Today, MGM announces it will
run movies through YouTube, thus allowing YouTube to actually monetise some of the content on its pipes (it can only advertise against about 4% of it at present). At the same time, ex BitTorrenter Ashwin Navin claims that piracy
"leads to less crap". What is going on?
The YouTube play is all about getting quality content that Advertisers will subsidise onto the site - as they note:
....YouTube is trying harder to make friends with Hollywood — and emulate the appeal of Hulu, a joint venture of NBC and Fox. Along with its MGM relationship, YouTube has recently forged ties with the independent studio Lionsgate and with CBS, which this month started posting to YouTube full-length episodes of older shows like “Star Trek” and “Beverly Hills 90210.”
“We believe in comprehensiveness, and we want to have deals with everybody,” said Jordan Hoffner, the director of content partnerships for YouTube. “We want to be able to give users the most content possible.”
In the last few months, YouTube has swept its virtual floors and painted its stage as it prepares to offer more professional videos.

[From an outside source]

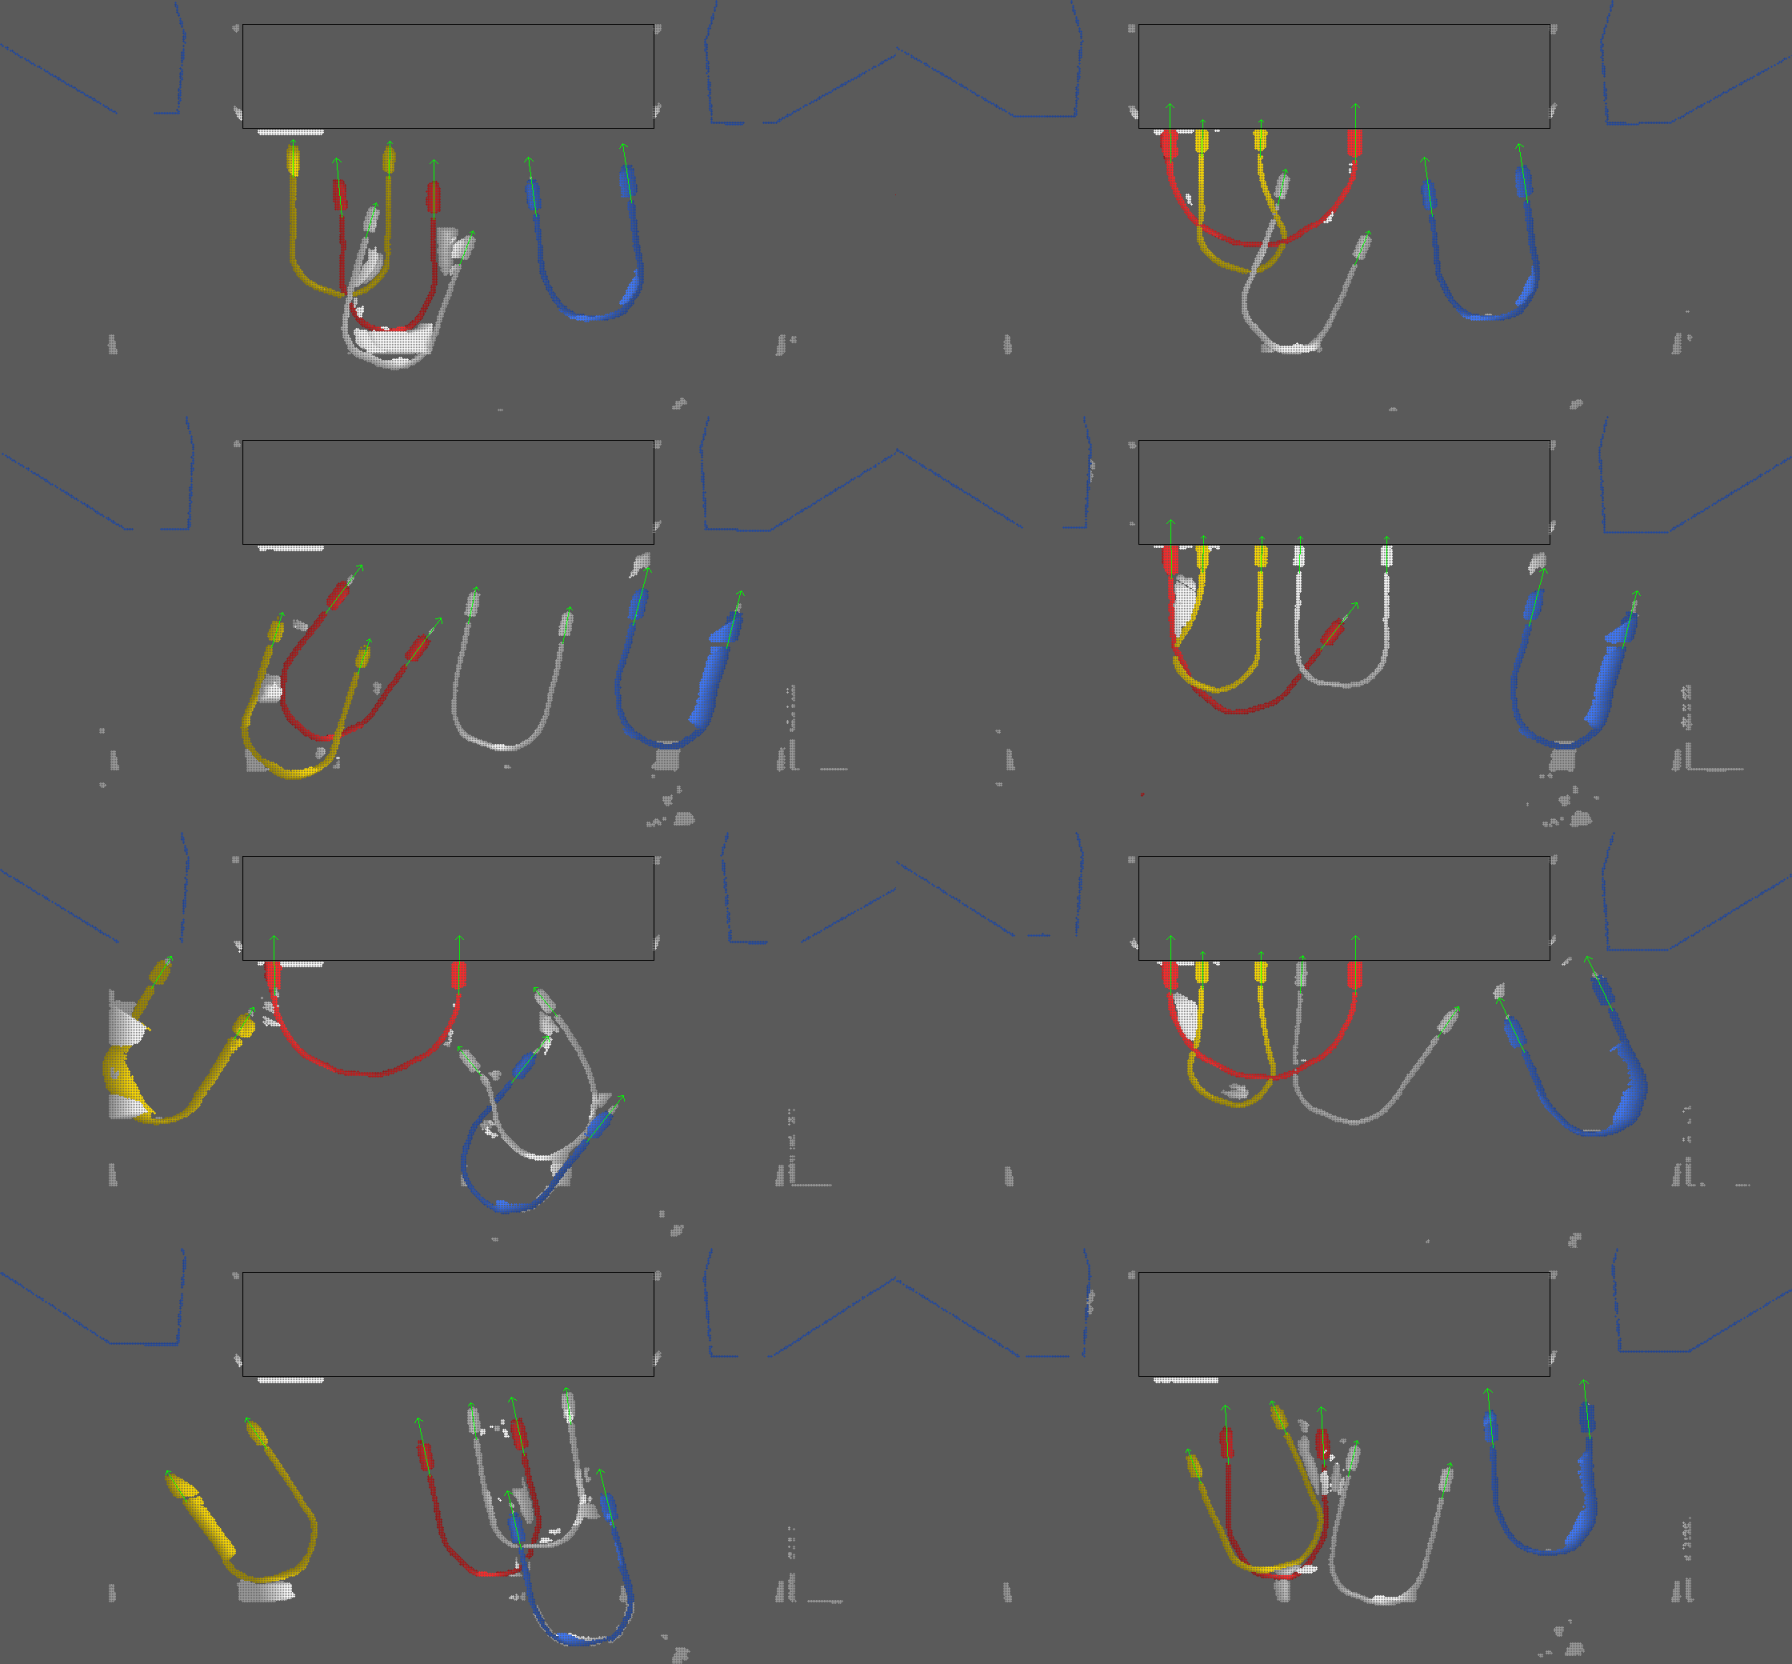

This month, it introduced a “theater view” button that expands the viewing screen and darkens the rest of the Web page for optimum viewing — a feature similar to one introduced by Hulu.
Yet Navin's view is that:
“The free flow of information and entertainment over the Internet doesn’t diminish the relevance of high value, professional entertainment at all. It does force the publishers to be more quality conscious (make fewer flops, and more hits). And the great cardinal sin in this era would be to withhold your content in exclusive deals or to be too precious with your creation. Now’s the time to be more promiscuous with your distribution strategy than before: be everywhere at once, wherever there are eyeballs you can count.”
“In the previous era, there was a lot of forgiveness when 3 or 4 companies owned every road to the consumer. Publishers could produce a crap movie or TV show and get away with it. But when there are millions of ways to get to the user, or in other words, millions of “channels” to choose from, the best entertainment presented in the most frictionless format always wins.”
So, Navin argues that piracy leads to less crap. The entertainment business now has to make stuff people actually want to listen to or watch.
Now that,
post Crunch und Drang, the irrational FreeConomic funding fever is ending, are we seeing the real economics starting to emerge? Ladies and Gentlemen, take your juxtapositions.....the beginning of the Online Video Endgame (or is it the end of the Beginning Game?) is going to start shortly!